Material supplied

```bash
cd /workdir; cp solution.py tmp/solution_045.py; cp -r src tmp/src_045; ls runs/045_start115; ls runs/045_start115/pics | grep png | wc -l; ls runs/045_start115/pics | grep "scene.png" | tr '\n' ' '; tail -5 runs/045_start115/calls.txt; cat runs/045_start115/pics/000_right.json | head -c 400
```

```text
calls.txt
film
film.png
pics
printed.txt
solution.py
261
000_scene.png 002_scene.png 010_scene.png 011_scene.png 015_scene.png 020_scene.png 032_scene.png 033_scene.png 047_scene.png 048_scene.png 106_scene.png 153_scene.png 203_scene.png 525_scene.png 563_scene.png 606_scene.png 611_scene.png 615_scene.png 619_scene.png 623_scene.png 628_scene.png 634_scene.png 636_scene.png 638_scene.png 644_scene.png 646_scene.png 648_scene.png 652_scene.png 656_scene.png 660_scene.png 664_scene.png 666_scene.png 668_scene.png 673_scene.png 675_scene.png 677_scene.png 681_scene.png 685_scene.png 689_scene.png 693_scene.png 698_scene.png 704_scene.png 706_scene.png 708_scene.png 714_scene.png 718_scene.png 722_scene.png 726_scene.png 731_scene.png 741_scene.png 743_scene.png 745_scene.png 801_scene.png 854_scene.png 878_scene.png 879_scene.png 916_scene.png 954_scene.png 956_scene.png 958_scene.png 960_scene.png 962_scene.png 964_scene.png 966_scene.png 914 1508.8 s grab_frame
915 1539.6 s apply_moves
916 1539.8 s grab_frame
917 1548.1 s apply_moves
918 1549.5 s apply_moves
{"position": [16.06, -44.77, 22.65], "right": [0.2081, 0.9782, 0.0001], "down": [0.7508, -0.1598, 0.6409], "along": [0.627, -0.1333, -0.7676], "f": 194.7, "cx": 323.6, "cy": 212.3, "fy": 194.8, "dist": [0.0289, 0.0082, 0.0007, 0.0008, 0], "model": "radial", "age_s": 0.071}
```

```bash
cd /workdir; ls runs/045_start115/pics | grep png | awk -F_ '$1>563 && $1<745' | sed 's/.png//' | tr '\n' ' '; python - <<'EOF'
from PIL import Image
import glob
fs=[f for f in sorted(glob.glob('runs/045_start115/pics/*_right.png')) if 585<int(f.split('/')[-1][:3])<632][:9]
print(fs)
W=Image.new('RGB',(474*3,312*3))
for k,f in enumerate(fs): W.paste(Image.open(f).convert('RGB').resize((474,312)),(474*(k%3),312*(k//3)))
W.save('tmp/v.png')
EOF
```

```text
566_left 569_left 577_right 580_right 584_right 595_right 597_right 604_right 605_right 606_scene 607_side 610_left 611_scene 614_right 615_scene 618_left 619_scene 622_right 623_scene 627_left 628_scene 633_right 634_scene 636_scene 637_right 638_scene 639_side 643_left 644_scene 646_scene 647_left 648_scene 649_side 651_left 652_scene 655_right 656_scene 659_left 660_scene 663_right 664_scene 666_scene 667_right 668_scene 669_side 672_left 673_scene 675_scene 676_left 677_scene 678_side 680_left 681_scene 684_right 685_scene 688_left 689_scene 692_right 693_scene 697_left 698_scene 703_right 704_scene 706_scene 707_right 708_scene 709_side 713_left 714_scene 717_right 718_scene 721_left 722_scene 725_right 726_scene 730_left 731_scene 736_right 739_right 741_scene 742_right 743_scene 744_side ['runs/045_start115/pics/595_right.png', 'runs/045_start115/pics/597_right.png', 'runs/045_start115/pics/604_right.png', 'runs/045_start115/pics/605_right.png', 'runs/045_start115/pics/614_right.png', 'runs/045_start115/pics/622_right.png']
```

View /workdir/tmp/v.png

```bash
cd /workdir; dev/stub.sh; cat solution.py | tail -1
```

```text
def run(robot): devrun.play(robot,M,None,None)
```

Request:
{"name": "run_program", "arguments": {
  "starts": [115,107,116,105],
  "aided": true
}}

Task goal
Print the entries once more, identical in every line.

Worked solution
```bash
cd /workdir; cp solution.py tmp/solution_045.py; cp -r src tmp/src_045; ls runs/045_start115; ls runs/045_start115/pics | grep png | wc -l; ls runs/045_start115/pics | grep "scene.png" | tr '\n' ' '; tail -5 runs/045_start115/calls.txt; cat runs/045_start115/pics/000_right.json | head -c 400
```

```text
calls.txt
film
film.png
pics
printed.txt
solution.py
261
000_scene.png 002_scene.png 010_scene.png 011_scene.png 015_scene.png 020_scene.png 032_scene.png 033_scene.png 047_scene.png 048_scene.png 106_scene.png 153_scene.png 203_scene.png 525_scene.png 563_scene.png 606_scene.png 611_scene.png 615_scene.png 619_scene.png 623_scene.png 628_scene.png 634_scene.png 636_scene.png 638_scene.png 644_scene.png 646_scene.png 648_scene.png 652_scene.png 656_scene.png 660_scene.png 664_scene.png 666_scene.png 668_scene.png 673_scene.png 675_scene.png 677_scene.png 681_scene.png 685_scene.png 689_scene.png 693_scene.png 698_scene.png 704_scene.png 706_scene.png 708_scene.png 714_scene.png 718_scene.png 722_scene.png 726_scene.png 731_scene.png 741_scene.png 743_scene.png 745_scene.png 801_scene.png 854_scene.png 878_scene.png 879_scene.png 916_scene.png 954_scene.png 956_scene.png 958_scene.png 960_scene.png 962_scene.png 964_scene.png 966_scene.png 914 1508.8 s grab_frame
915 1539.6 s apply_moves
916 1539.8 s grab_frame
917 1548.1 s apply_moves
918 1549.5 s apply_moves
{"position": [16.06, -44.77, 22.65], "right": [0.2081, 0.9782, 0.0001], "down": [0.7508, -0.1598, 0.6409], "along": [0.627, -0.1333, -0.7676], "f": 194.7, "cx": 323.6, "cy": 212.3, "fy": 194.8, "dist": [0.0289, 0.0082, 0.0007, 0.0008, 0], "model": "radial", "age_s": 0.071}
```

```bash
cd /workdir; ls runs/045_start115/pics | grep png | awk -F_ '$1>563 && $1<745' | sed 's/.png//' | tr '\n' ' '; python - <<'EOF'
from PIL import Image
import glob
fs=[f for f in sorted(glob.glob('runs/045_start115/pics/*_right.png')) if 585<int(f.split('/')[-1][:3])<632][:9]
print(fs)
W=Image.new('RGB',(474*3,312*3))
for k,f in enumerate(fs): W.paste(Image.open(f).convert('RGB').resize((474,312)),(474*(k%3),312*(k//3)))
W.save('tmp/v.png')
EOF
```

```text
566_left 569_left 577_right 580_right 584_right 595_right 597_right 604_right 605_right 606_scene 607_side 610_left 611_scene 614_right 615_scene 618_left 619_scene 622_right 623_scene 627_left 628_scene 633_right 634_scene 636_scene 637_right 638_scene 639_side 643_left 644_scene 646_scene 647_left 648_scene 649_side 651_left 652_scene 655_right 656_scene 659_left 660_scene 663_right 664_scene 666_scene 667_right 668_scene 669_side 672_left 673_scene 675_scene 676_left 677_scene 678_side 680_left 681_scene 684_right 685_scene 688_left 689_scene 692_right 693_scene 697_left 698_scene 703_right 704_scene 706_scene 707_right 708_scene 709_side 713_left 714_scene 717_right 718_scene 721_left 722_scene 725_right 726_scene 730_left 731_scene 736_right 739_right 741_scene 742_right 743_scene 744_side ['runs/045_start115/pics/595_right.png', 'runs/045_start115/pics/597_right.png', 'runs/045_start115/pics/604_right.png', 'runs/045_start115/pics/605_right.png', 'runs/045_start115/pics/614_right.png', 'runs/045_start115/pics/622_right.png']
```

View /workdir/tmp/v.png

```bash
cd /workdir; dev/stub.sh; cat solution.py | tail -1
```

```text
def run(robot): devrun.play(robot,M,None,None)
```

Request:
{"name": "run_program", "arguments": {
  "starts": [115,107,116,105],
  "aided": true
}}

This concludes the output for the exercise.